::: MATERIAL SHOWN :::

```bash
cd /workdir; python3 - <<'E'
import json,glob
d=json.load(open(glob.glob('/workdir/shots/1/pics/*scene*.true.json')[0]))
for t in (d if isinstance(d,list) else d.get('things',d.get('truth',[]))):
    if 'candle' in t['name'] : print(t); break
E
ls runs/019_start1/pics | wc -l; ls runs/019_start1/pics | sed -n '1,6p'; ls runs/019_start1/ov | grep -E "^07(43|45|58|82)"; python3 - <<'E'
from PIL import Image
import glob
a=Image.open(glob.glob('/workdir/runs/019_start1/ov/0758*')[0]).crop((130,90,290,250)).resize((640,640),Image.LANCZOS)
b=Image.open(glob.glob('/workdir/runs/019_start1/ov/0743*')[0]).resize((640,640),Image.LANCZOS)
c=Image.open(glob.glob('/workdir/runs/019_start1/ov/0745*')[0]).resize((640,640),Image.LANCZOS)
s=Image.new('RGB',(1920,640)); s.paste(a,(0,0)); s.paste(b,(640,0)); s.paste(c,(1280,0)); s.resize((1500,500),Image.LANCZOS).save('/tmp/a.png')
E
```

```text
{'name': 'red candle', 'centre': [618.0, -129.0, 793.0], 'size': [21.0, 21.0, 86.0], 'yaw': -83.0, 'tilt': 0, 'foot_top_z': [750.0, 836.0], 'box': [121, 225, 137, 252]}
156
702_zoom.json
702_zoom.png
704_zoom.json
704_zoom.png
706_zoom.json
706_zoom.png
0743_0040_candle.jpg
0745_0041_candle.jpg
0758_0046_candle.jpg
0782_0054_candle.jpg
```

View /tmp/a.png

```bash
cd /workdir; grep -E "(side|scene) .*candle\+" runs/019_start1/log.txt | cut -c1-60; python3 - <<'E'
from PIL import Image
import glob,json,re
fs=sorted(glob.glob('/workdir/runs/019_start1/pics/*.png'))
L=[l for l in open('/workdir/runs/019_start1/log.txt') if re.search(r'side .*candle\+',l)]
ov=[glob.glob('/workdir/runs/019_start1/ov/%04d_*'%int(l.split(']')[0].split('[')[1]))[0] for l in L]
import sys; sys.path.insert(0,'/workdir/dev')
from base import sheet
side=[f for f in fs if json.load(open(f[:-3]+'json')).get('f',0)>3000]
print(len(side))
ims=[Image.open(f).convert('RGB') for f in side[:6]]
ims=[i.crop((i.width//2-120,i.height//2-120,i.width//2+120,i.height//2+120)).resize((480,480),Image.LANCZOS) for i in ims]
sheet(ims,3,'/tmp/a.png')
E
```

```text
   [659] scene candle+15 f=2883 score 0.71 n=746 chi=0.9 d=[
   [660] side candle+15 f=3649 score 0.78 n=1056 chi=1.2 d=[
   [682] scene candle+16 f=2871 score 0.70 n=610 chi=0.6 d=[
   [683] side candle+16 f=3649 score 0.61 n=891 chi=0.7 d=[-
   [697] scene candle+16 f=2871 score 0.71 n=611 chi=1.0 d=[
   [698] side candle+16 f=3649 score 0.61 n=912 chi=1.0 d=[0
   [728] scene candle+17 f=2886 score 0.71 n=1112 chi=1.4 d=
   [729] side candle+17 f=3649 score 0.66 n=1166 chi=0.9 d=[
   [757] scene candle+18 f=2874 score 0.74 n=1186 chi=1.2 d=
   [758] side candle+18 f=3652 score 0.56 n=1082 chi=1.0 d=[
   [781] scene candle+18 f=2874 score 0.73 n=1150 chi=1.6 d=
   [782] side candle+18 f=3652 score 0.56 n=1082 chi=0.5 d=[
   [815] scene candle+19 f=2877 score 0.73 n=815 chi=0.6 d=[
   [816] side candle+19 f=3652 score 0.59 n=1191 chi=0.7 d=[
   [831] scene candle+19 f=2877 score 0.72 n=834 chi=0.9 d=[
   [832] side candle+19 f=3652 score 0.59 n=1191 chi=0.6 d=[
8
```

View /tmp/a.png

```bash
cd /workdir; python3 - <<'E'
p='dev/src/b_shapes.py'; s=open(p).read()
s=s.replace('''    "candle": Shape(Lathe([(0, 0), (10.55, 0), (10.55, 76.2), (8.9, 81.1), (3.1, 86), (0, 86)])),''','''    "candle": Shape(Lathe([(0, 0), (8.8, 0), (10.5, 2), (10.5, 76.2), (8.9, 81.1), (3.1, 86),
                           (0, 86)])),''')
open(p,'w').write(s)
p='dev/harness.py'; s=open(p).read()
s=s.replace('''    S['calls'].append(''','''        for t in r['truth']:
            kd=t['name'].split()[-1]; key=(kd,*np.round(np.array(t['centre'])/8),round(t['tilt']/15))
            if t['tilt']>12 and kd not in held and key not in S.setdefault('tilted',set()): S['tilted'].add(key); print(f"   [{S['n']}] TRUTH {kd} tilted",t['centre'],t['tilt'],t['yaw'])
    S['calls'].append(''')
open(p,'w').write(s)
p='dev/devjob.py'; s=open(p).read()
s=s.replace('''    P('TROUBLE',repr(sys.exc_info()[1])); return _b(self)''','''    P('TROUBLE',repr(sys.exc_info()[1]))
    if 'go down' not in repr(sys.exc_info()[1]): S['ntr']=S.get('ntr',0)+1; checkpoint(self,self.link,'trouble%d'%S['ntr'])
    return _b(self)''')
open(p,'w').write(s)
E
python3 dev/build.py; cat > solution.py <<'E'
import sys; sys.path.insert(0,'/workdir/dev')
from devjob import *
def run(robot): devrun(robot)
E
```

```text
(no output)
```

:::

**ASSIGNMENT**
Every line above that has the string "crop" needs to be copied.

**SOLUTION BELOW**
a=Image.open(glob.glob('/workdir/runs/019_start1/ov/0758*')[0]).crop((130,90,290,250)).resize((640,640),Image.LANCZOS)
ims=[i.crop((i.width//2-120,i.height//2-120,i.width//2+120,i.height//2+120)).resize((480,480),Image.LANCZOS) for i in ims]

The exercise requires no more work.